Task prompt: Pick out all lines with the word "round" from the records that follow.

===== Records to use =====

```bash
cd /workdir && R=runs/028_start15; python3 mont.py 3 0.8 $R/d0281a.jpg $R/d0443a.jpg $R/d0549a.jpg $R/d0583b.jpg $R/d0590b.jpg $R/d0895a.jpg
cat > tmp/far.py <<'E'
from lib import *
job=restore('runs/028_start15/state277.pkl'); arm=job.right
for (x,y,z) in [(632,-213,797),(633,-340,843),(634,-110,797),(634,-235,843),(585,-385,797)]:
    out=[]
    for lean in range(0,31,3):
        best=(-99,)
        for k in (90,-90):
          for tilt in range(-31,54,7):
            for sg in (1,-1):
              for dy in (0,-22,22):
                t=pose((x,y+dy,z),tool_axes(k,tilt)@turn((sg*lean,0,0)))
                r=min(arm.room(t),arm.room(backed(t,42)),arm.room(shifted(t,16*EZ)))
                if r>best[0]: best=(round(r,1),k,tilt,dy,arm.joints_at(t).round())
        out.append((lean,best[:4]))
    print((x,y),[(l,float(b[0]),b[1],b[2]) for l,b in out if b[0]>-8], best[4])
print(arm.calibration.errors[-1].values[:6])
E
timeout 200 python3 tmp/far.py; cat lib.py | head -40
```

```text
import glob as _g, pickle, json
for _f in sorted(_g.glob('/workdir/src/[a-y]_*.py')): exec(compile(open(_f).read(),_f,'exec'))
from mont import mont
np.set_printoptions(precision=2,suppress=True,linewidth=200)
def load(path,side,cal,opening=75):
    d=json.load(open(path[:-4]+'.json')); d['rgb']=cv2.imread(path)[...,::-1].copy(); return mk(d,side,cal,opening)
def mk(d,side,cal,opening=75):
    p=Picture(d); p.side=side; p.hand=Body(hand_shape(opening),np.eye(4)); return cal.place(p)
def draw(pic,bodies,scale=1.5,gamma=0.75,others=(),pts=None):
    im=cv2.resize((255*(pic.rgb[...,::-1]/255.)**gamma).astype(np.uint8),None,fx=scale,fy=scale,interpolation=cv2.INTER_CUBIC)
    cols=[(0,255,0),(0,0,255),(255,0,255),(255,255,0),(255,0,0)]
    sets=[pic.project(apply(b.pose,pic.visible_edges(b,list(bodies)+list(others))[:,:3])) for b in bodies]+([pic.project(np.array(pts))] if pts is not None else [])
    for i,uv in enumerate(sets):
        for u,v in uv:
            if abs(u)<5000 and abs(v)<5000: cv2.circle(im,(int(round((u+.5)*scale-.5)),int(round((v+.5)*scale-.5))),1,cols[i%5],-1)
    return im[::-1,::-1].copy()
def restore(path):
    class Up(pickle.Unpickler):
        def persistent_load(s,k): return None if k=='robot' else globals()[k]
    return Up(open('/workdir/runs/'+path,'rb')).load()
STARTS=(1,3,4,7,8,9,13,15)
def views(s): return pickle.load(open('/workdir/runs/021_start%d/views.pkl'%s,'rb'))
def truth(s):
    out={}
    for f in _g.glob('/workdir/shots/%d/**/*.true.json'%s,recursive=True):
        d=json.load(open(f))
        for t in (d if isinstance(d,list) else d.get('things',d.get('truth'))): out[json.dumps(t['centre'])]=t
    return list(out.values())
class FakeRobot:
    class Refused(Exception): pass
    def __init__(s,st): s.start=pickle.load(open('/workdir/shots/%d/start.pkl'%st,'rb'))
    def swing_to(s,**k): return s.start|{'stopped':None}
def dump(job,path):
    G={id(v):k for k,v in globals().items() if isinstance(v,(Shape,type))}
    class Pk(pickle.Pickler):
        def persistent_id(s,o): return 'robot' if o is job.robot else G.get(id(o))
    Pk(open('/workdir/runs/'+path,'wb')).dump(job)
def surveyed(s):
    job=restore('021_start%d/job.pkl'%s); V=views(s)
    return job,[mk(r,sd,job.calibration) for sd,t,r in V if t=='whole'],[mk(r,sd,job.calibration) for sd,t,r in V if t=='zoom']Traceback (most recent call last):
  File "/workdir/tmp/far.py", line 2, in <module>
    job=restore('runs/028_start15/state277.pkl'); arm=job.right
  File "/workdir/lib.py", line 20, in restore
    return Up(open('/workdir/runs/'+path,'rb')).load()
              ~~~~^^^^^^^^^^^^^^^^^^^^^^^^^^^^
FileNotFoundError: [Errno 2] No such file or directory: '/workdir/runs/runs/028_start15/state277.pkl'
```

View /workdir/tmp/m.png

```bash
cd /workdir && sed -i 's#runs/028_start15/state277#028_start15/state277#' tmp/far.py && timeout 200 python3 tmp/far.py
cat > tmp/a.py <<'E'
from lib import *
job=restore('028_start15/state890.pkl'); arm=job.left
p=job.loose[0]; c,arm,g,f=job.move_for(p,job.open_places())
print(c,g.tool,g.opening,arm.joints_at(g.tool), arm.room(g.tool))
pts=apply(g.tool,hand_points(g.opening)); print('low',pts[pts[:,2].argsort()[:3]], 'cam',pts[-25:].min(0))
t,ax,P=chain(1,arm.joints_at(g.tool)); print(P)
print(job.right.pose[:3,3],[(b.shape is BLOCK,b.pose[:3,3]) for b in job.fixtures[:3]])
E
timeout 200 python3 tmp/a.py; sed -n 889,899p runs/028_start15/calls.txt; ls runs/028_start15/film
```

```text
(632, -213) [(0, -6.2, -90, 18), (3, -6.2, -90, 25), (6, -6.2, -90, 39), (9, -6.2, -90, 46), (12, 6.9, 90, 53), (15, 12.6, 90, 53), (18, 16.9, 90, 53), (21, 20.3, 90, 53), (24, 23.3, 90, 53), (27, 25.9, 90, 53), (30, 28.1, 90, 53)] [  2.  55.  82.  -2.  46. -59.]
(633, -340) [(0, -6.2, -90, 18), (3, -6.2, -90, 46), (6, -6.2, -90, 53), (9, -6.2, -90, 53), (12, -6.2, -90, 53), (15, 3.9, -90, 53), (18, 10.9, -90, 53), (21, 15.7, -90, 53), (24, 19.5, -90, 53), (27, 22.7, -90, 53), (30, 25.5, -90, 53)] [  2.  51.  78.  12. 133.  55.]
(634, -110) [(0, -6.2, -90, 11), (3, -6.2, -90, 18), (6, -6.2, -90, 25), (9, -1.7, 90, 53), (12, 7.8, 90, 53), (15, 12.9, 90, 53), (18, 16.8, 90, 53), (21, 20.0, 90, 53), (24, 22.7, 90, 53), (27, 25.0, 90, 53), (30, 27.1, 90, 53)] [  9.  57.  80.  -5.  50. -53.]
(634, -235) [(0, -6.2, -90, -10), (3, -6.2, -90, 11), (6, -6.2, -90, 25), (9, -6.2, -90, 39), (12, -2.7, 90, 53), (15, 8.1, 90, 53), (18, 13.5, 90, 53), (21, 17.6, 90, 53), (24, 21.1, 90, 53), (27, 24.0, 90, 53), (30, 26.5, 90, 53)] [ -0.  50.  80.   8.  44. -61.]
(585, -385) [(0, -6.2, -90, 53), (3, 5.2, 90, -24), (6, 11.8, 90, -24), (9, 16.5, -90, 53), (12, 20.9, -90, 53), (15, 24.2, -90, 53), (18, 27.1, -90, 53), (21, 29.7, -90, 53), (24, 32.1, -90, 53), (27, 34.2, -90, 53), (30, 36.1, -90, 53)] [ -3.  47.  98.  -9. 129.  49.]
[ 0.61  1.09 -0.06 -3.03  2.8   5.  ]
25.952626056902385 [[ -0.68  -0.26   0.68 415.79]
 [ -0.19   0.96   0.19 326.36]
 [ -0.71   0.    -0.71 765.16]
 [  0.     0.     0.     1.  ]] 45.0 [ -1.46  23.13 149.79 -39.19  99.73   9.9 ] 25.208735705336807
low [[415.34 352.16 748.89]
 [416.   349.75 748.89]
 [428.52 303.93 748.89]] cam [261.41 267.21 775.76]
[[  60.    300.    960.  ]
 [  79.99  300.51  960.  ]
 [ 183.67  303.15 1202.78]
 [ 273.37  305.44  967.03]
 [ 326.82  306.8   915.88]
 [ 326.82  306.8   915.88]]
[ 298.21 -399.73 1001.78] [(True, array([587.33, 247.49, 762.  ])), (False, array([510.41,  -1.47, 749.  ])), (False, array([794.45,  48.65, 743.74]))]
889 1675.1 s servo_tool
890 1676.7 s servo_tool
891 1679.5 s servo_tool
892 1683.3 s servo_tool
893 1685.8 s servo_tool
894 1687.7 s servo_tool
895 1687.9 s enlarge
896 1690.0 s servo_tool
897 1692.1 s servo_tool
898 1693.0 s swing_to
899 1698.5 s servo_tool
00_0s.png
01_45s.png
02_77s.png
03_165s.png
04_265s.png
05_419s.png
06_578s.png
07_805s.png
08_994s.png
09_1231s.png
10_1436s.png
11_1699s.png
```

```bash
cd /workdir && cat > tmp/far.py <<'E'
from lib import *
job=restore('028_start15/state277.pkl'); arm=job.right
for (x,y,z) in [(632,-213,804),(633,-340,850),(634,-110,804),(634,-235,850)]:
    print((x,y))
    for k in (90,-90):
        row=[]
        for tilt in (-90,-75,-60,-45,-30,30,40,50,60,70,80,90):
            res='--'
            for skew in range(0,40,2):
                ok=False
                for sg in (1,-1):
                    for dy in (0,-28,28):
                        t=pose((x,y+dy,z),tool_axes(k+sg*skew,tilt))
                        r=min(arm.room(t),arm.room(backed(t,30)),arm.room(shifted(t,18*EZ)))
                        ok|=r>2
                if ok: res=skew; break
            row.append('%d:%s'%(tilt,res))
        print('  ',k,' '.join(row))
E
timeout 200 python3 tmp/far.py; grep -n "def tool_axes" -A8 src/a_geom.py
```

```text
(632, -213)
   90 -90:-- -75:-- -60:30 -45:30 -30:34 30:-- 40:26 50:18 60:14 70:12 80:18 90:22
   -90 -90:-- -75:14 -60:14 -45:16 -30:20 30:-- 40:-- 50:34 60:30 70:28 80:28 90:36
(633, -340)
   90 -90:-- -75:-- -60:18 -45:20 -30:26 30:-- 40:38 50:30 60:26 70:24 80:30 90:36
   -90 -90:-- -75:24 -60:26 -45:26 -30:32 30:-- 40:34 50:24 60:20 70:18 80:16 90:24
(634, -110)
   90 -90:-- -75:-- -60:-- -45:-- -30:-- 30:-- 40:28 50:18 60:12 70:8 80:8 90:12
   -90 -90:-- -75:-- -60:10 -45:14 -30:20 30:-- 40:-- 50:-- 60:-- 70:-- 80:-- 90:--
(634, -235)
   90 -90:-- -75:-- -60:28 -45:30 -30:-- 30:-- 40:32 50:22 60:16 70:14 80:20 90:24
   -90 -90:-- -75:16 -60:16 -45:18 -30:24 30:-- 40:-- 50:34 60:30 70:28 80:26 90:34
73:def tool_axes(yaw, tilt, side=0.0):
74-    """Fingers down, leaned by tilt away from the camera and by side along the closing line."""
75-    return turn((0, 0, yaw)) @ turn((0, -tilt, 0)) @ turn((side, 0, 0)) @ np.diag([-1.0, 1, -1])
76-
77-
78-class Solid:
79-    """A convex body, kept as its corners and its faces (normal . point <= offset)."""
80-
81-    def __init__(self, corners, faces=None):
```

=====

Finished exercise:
                if r>best[0]: best=(round(r,1),k,tilt,dy,arm.joints_at(t).round())
            if abs(u)<5000 and abs(v)<5000: cv2.circle(im,(int(round((u+.5)*scale-.5)),int(round((v+.5)*scale-.5))),1,cols[i%5],-1)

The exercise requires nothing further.